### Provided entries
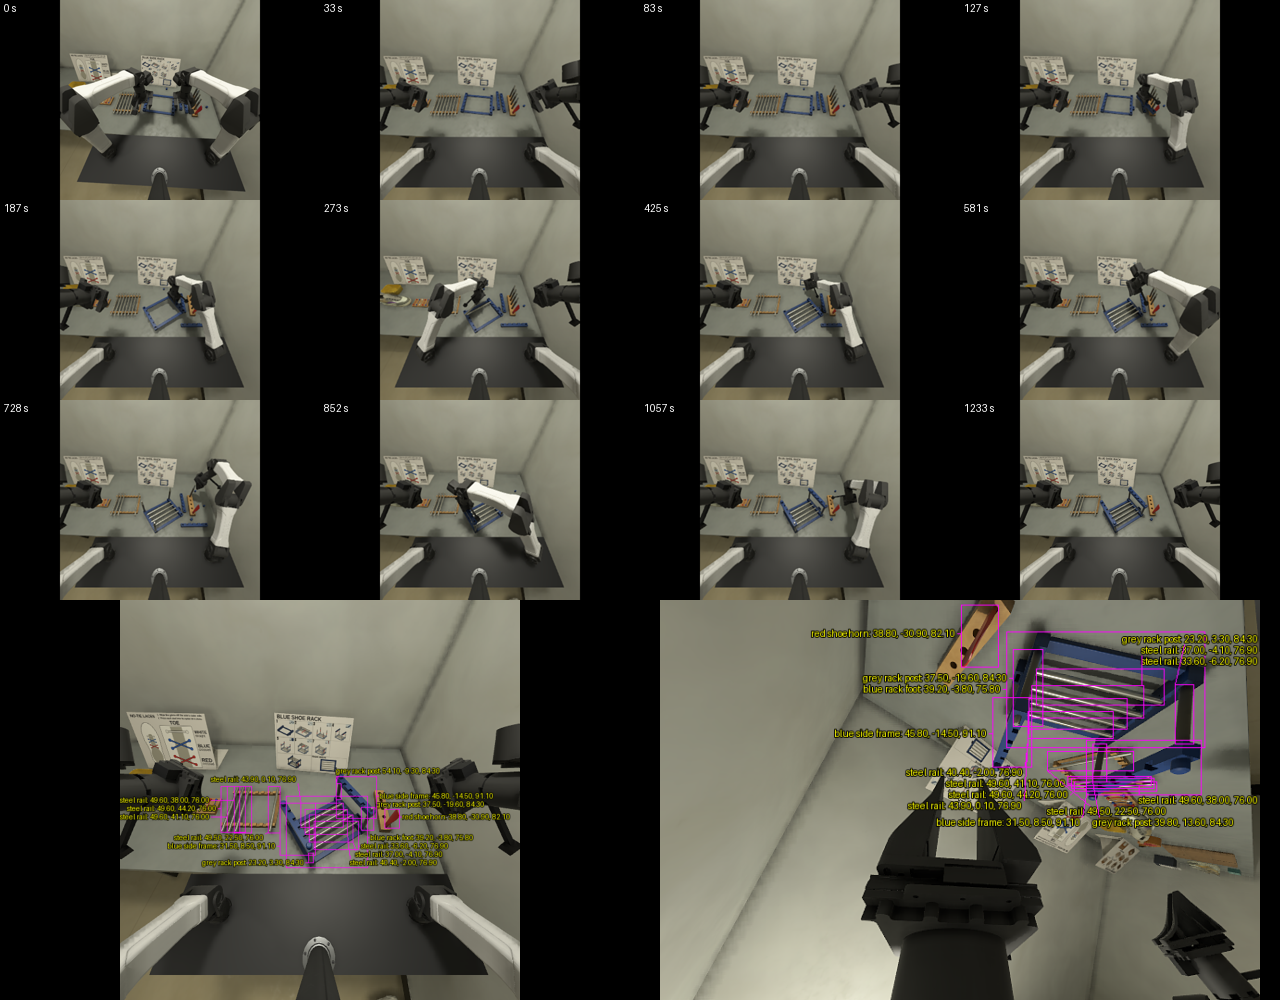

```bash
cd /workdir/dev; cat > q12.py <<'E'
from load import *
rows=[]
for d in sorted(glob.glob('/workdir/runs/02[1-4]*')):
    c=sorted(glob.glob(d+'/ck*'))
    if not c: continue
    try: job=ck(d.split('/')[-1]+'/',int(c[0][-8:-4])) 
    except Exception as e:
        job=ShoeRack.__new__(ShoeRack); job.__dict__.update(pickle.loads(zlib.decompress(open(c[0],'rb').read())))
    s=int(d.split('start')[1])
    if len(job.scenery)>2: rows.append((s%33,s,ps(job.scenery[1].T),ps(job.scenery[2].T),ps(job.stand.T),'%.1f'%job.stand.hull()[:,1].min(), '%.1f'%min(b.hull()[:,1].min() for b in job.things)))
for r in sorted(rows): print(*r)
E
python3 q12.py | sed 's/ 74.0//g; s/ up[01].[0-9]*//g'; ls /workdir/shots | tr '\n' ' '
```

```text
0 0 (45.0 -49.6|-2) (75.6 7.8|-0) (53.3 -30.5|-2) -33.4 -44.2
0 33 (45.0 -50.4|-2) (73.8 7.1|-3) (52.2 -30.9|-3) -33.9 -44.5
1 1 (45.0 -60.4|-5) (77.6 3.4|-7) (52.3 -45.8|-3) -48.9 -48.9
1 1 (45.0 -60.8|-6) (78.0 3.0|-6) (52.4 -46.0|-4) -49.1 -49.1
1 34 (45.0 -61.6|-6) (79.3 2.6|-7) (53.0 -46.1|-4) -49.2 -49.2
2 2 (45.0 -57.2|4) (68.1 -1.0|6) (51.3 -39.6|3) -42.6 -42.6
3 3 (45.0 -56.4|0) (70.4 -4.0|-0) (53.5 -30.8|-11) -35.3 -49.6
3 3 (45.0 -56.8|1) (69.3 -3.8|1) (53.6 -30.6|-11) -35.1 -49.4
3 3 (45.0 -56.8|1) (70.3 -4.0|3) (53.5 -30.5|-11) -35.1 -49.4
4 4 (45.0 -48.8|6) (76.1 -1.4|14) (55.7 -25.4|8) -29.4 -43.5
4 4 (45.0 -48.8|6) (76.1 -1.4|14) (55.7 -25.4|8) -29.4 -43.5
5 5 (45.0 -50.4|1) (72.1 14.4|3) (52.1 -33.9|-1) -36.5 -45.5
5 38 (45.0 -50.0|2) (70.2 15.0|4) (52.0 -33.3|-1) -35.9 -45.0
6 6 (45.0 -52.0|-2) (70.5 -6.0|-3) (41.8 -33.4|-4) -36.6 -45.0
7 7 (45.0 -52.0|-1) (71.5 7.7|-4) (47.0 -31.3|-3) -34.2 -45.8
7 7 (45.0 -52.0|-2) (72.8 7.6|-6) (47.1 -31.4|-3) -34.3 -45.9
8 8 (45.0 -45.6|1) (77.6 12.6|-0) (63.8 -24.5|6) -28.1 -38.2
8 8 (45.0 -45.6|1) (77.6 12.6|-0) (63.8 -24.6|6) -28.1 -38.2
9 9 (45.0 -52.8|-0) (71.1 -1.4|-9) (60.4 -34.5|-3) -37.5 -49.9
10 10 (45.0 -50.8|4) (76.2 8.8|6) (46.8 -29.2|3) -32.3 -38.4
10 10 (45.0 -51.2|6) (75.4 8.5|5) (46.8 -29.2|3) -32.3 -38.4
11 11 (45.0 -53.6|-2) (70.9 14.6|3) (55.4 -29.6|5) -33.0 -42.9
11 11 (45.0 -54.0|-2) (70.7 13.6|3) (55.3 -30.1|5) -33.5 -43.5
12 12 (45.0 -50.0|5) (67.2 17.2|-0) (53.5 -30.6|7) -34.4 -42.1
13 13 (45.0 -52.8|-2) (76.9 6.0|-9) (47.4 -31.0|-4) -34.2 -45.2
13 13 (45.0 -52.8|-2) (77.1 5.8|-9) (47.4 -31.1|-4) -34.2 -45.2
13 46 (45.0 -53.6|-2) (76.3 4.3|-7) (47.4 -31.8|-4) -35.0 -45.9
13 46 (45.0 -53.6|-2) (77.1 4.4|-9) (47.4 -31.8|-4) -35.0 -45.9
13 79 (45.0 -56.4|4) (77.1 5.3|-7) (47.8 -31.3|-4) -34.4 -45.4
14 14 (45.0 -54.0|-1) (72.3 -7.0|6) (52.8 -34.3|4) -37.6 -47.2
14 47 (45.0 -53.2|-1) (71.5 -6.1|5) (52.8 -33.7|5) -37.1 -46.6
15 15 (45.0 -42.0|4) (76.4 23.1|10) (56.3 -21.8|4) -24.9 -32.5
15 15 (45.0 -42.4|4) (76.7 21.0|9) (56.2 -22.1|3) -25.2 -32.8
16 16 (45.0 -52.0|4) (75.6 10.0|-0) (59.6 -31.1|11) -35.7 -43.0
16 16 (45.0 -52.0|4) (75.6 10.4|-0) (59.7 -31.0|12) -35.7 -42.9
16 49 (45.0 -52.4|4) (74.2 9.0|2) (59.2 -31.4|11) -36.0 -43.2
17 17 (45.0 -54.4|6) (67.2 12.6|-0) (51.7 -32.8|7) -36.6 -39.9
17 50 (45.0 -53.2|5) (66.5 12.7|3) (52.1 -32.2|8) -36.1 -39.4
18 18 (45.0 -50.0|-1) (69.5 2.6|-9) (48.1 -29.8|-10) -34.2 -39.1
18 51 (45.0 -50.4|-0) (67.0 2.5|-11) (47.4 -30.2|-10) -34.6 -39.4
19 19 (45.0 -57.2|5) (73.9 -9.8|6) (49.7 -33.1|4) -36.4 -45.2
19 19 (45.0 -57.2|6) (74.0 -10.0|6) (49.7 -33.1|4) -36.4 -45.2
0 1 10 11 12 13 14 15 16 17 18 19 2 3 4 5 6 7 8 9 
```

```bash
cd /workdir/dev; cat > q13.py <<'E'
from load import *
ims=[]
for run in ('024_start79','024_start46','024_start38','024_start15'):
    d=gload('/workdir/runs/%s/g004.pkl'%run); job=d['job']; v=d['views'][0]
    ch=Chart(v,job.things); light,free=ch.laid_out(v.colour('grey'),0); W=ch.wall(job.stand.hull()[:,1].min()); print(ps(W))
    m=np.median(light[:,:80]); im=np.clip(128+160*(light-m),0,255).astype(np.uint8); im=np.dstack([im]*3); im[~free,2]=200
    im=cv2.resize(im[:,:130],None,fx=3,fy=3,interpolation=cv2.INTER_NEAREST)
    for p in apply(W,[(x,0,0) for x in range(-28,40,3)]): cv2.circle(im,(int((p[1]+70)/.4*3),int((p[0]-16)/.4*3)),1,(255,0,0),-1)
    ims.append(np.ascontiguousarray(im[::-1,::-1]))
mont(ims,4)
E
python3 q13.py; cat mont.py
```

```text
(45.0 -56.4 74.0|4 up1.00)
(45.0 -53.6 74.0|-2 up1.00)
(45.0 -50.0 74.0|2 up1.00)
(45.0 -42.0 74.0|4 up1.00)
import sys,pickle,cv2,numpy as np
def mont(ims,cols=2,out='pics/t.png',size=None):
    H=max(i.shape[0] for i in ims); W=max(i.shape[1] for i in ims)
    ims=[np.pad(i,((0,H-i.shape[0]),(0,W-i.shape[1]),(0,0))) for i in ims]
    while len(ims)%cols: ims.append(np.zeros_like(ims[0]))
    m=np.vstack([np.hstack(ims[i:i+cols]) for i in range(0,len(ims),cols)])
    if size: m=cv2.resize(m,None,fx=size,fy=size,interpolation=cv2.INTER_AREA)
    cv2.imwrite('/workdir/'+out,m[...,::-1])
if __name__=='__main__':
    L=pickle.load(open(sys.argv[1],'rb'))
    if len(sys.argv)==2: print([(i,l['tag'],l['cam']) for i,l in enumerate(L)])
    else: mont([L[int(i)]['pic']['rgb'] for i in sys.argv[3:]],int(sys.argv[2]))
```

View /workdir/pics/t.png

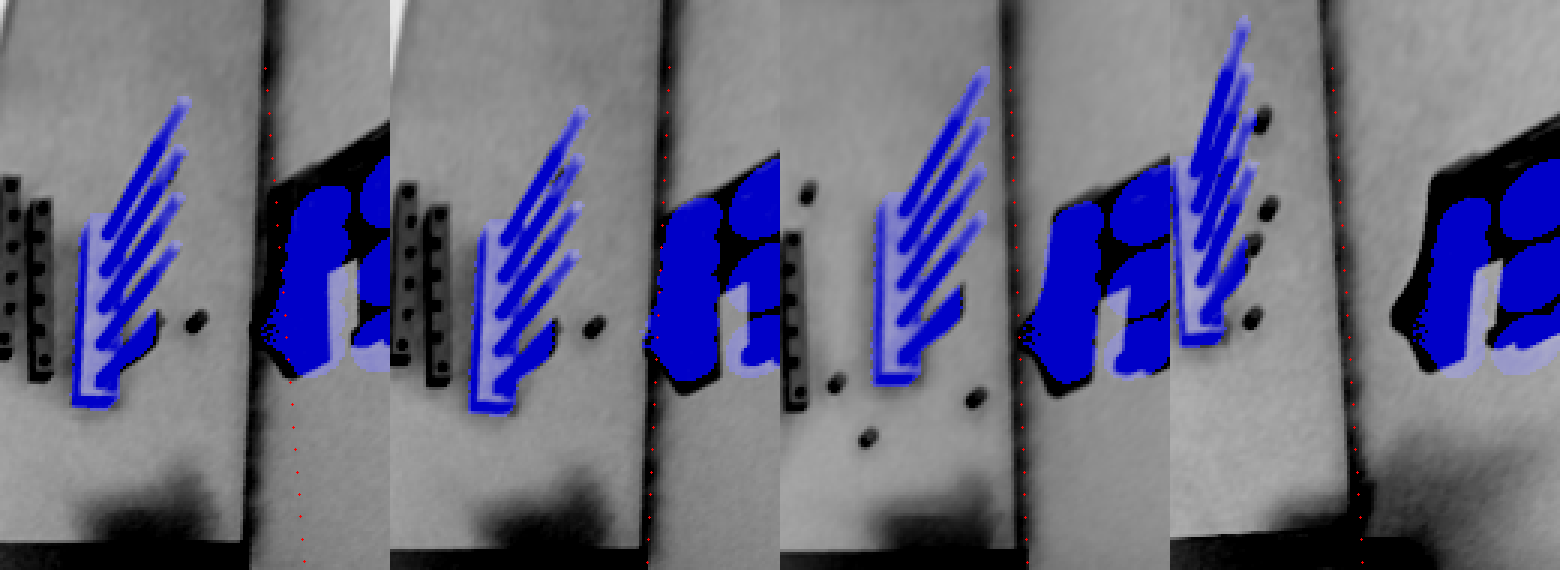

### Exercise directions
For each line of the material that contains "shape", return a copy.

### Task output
    H=max(i.shape[0] for i in ims); W=max(i.shape[1] for i in ims)
    ims=[np.pad(i,((0,H-i.shape[0]),(0,W-i.shape[1]),(0,0))) for i in ims]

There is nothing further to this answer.